Degree of needless suspicion

By Pankaj Vohra | 14 May, 2016

The debate on the issue of Narendra Modi’s graduation degree could have easily been quietly buried had the Bharatiya Janata Party chosen not to highlight it at a high powered press conference earlier in the week. If the Prime Minister has indeed obtained his BA degree from the Delhi University, which one should have no doubt he has, where was the need for making a public tamasha about it? The matter could have been convincingly addressed by the registrar of the university, who, in any case, came out in the open a few days later to authenticate the degree as also to spell out Narendra Modi’s enrolment number as well as his roll number. But before this exercise, two top BJP leaders addressed a press conference displaying the BA and MA degrees of the Prime Minister and putting forth an airtight defence on his behalf while illustrating with who and where Modi used to reside when he was pursuing his undergraduate course in the Delhi University.

The BJP leaders’ press conference was aimed at countering the Aam Aadmi Party’s (AAP) propaganda and assertion that the degrees were fake and Modi should answer why he had lied to the nation. However, the media interaction only amounted to adding more questions regarding the authenticity of the degrees. It raised unnecessary doubts in people’s minds in addition to shifting the focus to the Prime Minister’s academic qualifications from the Agusta Westland deal, which had put the Congress on the back foot.

A senior functionary of the Sangh Parivar associated with the media also expressed his perplexity over the painstaking efforts of the two leaders, Amit Shah and Arun Jaitley in coming to Modi’s defence, when all it needed was a statement from either the university or the party to end the matter. The AAP has in the meantime vowed to get to the bottom of the matter and has reiterated its suspicion over the genuineness of the documents produced by the BJP functionaries.

It is obvious that in attempting to bail out Modi from a crisis that did not exist, the BJP has ensured that the last word on the subject is yet to be heard. It is ludicrous to imagine that if Modi had not done his graduation from Delhi University, he would have qualified for admission to a Master’s programme in Political Science from a university in Gujarat. The MA admission could have happened only after Modi produced his documents including the degree, mark sheet and a migration certificate from the Delhi University, which is mandatory when a student seeks to pursue education elsewhere. These papers bearing the DU enrolment and roll numbers on the migration certificate should be in the logs and records of the Gujarat University.

In addition, the details have to be chronicled in Delhi University as well. The degree that was displayed by the two BJP leaders should have carried the embossed signatures of Prof R.C. Mehrotra, who was the vice chancellor and K.N. Thusu, the registrar at that time in the late 1970s. If Thusu would have not been there for some reason, his second in command, J.C. Kochar would have put his signatures on the important document. Similarly, the mark-sheet should have the initials of either Madan Mohan, the then controller of examinations or S.N. Gupta, his deputy or that of Mr Sarkar who was the superintendent of the Examination Branch.
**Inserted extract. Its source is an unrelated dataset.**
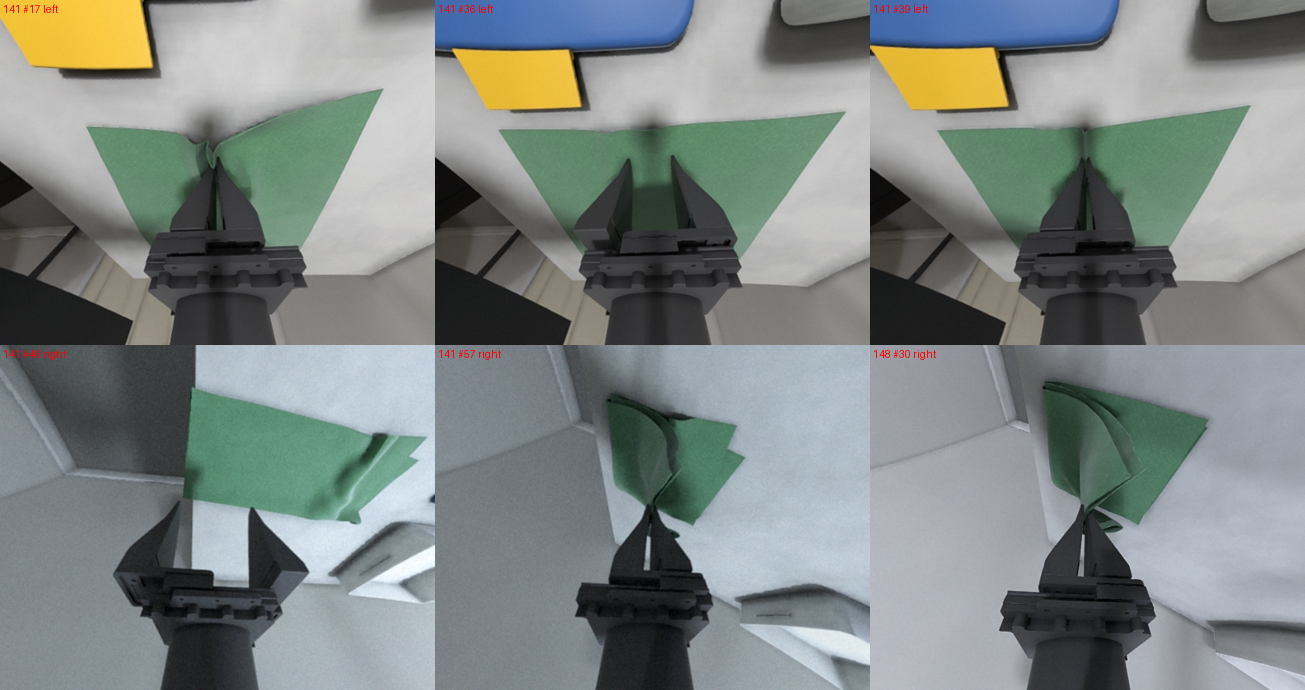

There would therefore be no debate if this drill had been followed while authenticating the degree.

In any case, Modi was not elected as the Prime Minister because of his academic qualifications. He was chosen due to his governance skills and his ability to hasten the process of development, a glimpse of which he had shown as the Chief Minister of Gujarat. In India, barring Dr Manmohan Singh, no Prime Minister has had a distinguished academic career. Jawaharlal Nehru was a barrister at law and received his education in England but was never a top ranking student. Indira Gandhi was not a graduate, though she went to a Swiss finishing school, pursued academics at Shantiniketan and subsequently dropped out from Oxford. Rajiv Gandhi was unable to pass the exam at Cambridge and later opted to become a pilot. Lal Bahadur Shastri did not boast of any super qualifications and neither did P.V. Narasimha Rao, Inder Gujral, Chandra Shekhar and Vishwanath Pratap Singh.

Public life is all about the ability of leaders to identify and solve problems while concurrently laying down long term policies for the betterment of the nation and its people. If academics were to become the sole criteria for good governance, then university professors would be running the day to day affairs of the country. The bureaucracy, as it is, creates continuous hurdles for citizens and it takes a politician to untangle the complications that get generated in the process.

It is a different story that Indian politicians have the knack of getting ensnared in needless controversies. There is no dearth of politicians who have furnished questionable information about their educational qualifications. Questions have been raised over Sonia Gandhi’s credentials and also of the present HRD Minister Smriti Irani, amongst others. It should be remembered that the requirement or eligibility for being a good leader does not lie in his or her academic vita sheet, but in the ability to empathise with the masses and address problems, while steering the country on the path of progress. Modi should always keep this in mind. Between us.